Она, слегка пошатнувшись, медленно встала с пола, подавив болезненный стон, и без всякого выражения взглянула в холодные синие глаза мага. Смотрела долго. Пусто. Безжизненно, старательно держа ключ от заветной, спрятанной в голове комнатки с ненавистью в намертво зажатом кулаке.
– Способна продолжать? – приподнял одну бровь Викран дер Соллен.
"Нет!" – испуганно вскрикнул кто-то внутри. Неужели она сама?
Айра, вспомнив безумную боль, судорожно вздохнула.
Продолжать? Еще раз? На эту дыбу?!
"Господи, только не это! – взвыло внутри нее перепуганным зверьком. – Я больше не смогу! Я не сумею! Я просто не справлюсь!!!"
– Война – это смерть, дитя мое, – сочувственно прошептал в ее голове голос старого солдата. – На войне нет жалости, нет совести, нет чести. На ней убивают, калечат, режут и жгут. Причем далеко не всегда делают это с оружием в руках. Война может быть разной – долгой и короткой, кровавой и яростной, медленной и вялой, предательской и холодной. Если ты решишь идти до конца, значит, будь готовым к тому, что и враг твой тоже не отступит. Он будет ждать тебя за каждым углом, за каждым поворотом. В каждом доме и в каждом лице. Ни на минуту не оставит в покое. Будет преследовать тебя до самой смерти. Станет пугать своей тенью в ночных кошмарах, заставлять шарахаться прочь от каждого угла и гнать, как дикого зверя. Если, конечно, твой враг силен и если он настоящий. Но когда ты перестанешь прятаться... когда сможешь повернуться и открыто встретить его взгляд... когда не испугаешься прямой схватки, это будет означать лишь одно – твой враг не сломил тебя, дитя. Это значит – он сделал тебя сильнее. И это – именно то преимущество, которого тебе не хватало. Воспользуйся им, дитя мое. Воспользуйся, коли видишь, что враг неизмеримо сильнее. Обмани его. Уничтожь. Затаись и ударь из засады. И запомни: на войне не бывает благородства. Война – это боль, страх и потери. Война – это яд, который очень скоро иссушит твою душу и уничтожит тебя изнутри. Тот же самый яд, который точит душу твоего врага. Поэтому, прежде чем ты все-таки нанесешь смертельный удар, взгляни в его глаза и посмотри на то, что случится с тобой на войне. А потом хорошенько подумай: готов ли ты к этому?..

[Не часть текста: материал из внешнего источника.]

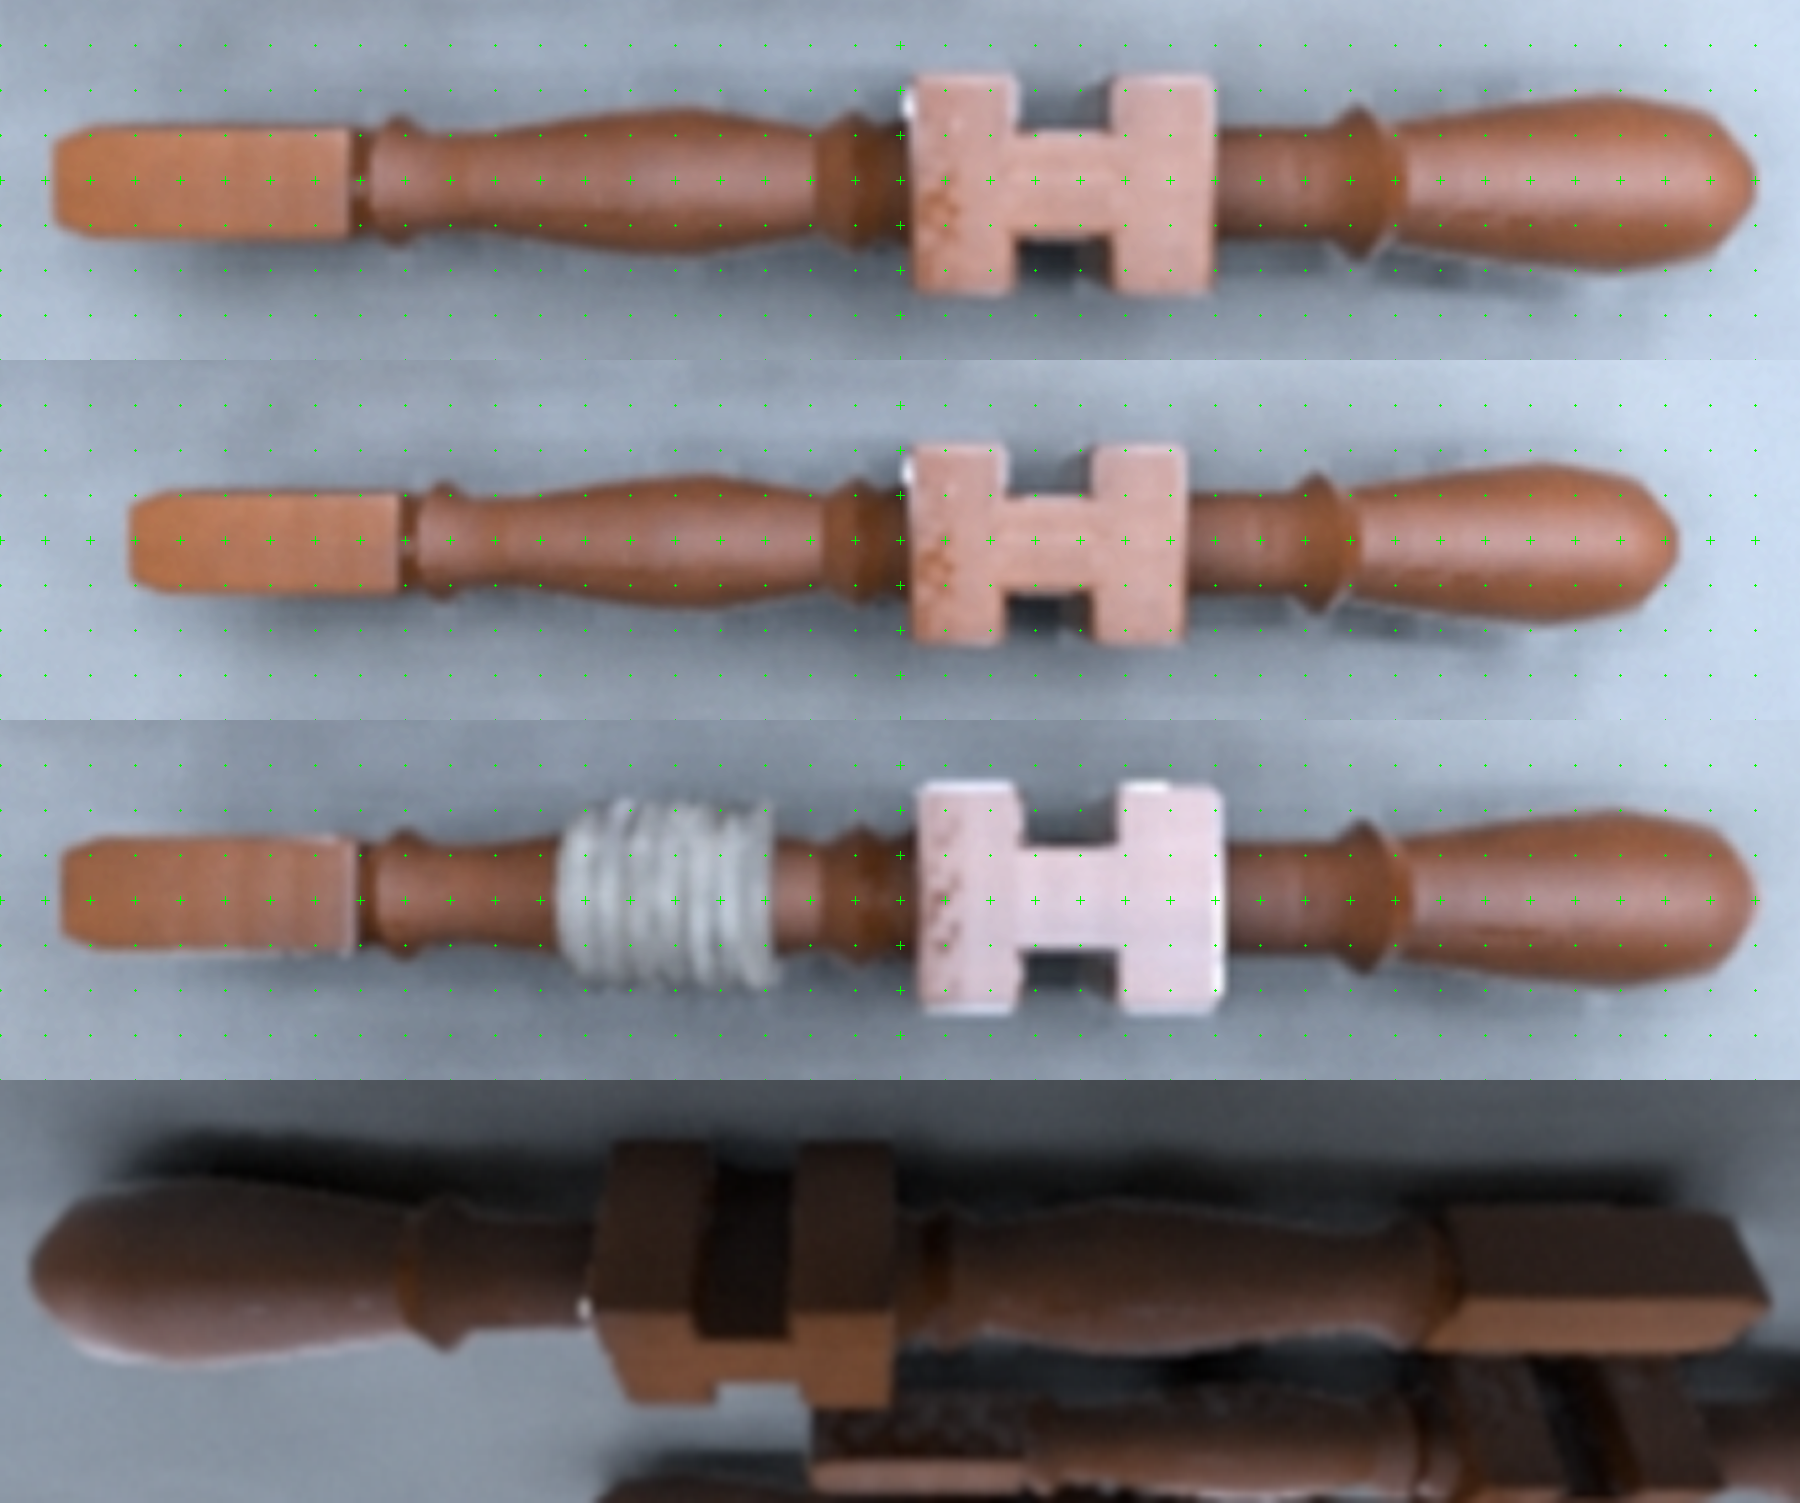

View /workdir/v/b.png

Айра, внимательно посмотрев в мерцающие ледяными огнями глаза Викрана дер Соллена, на мгновение замерла, а потом сжала зубы, стараясь не думать о том, во что ей это обойдется, и медленно наклонила голову.
Да. Она была готова.
– Не здесь, – вдруг усмехнулся маг, после чего указал на спящего Кера и добавил: – Настало время заняться и им. После полуночи он должен явиться в стаю. К виарам, разумеется. ОДИН. Надеюсь, последствия нарушения моих приказов тебе теперь понятны?
– Да, – ровно повторила Айра, и он усмехнулся шире.
– Прекрасно. В таком случае ты свободна. А его я жду к ночи на обычном месте.